When comparing XGBoost models, additional categorical variables have remarkably little impact on the ultimate fit I see with the final model. This is despite the fact that such variables have strong associations with the lap time.

#Uighur
Model Fit Statistics
Smaller vs. Larger Predictor Set, Train and Test Sets
Model RMSE
Training Set Test Set
XGBoost
Limited Predictors 4186 11824
Expanded Predictors 61 20899
CatBoost
Limited Predictors 9567 11712
Expanded Predictors 14560 17395

Table 2. Model Fit Statistics.

At least for this case, CatBoost did ultimately perform a bit better than XGBoost modeling at predicting the test set lap times. Some of that could have been an overfitting issue, as XGBoost did produce models with lower RMSE in the training dataset.
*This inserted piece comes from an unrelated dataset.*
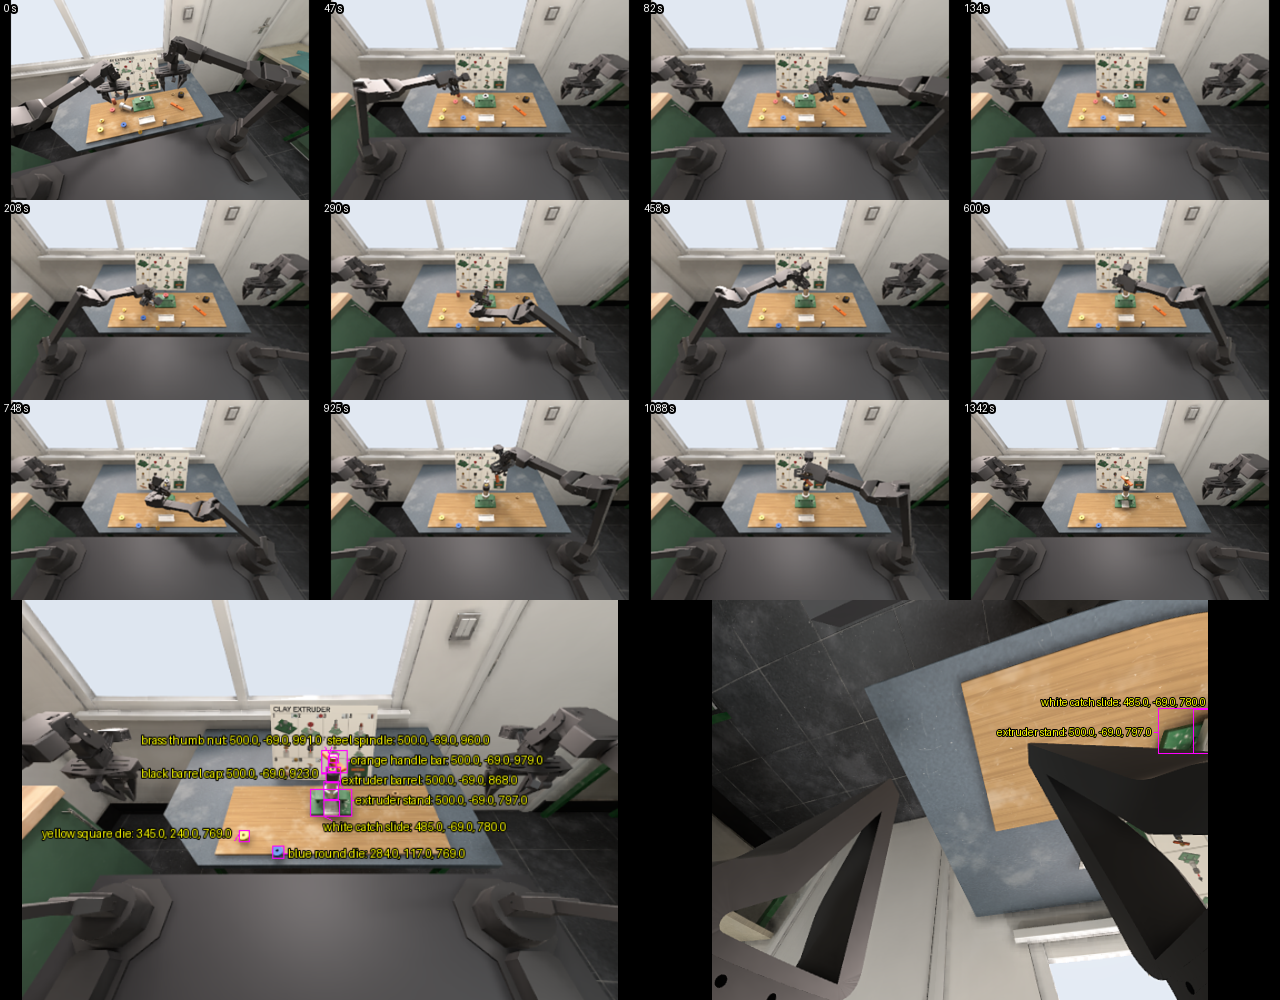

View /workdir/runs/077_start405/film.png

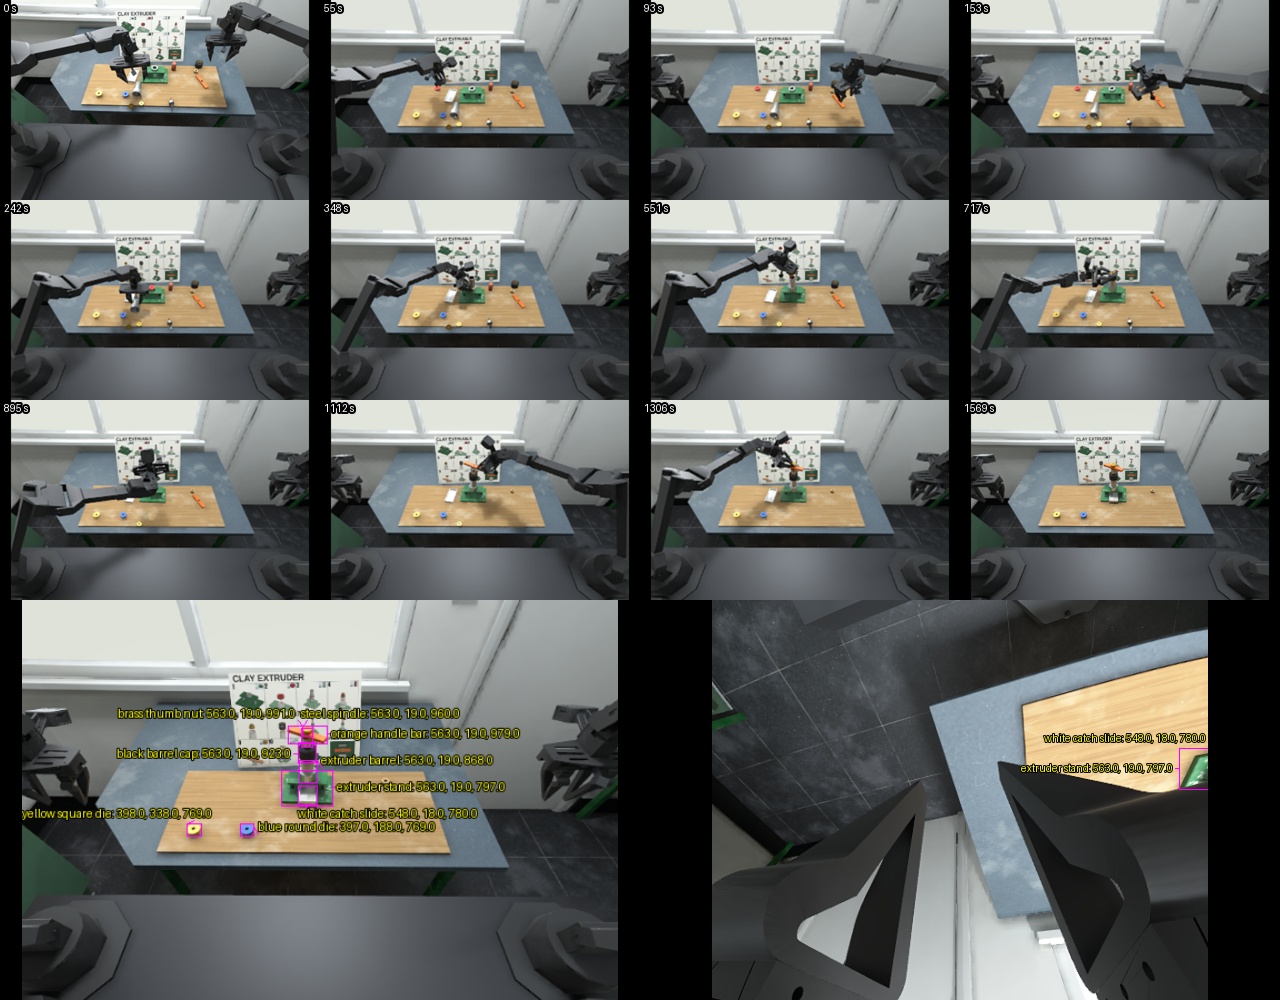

Despite the strong univariate correlations between lap times and many of the predictors added to the expanded predictor set, the limited predictor set produced better model fits in most cases. This could have been a case of overparameterization.

Figure 1. Predicted and observed lap times (ms) for Test Dataset.

Closing Remarks Looking over the resulting predictions, there are still some issues that I haven’t yet feature-engineered out. One contributor is that, while we have flag status for those on the lead lap, we do not know which cars might be straggling behind the lead lap, and thus offset from the safety and red flag lap indicators. I also saw some entries where the pit stop times exceed the lap times, which I’m unable to logically resolve despite my exploration of F1 rules. As a result, the final model still produces 4.7% of the absolute error from a 0.2% subset of laps in the test dataset with exceptionally long lap times. It’s not as bad as I anticipated from the figures, but still show that these influential points are likely skewing the model.

Figure 2. Predicted and observed lap times (ms) for laps run under 250,000 ms in test dataset.

Given that in most instances, it’s more important to predict the more typical situations, it’s best to give up training specifically for the competition score. Instead, given the fact that many of the troublesome outliers are coming from two specific races, I’ll drop those and retry the modeling.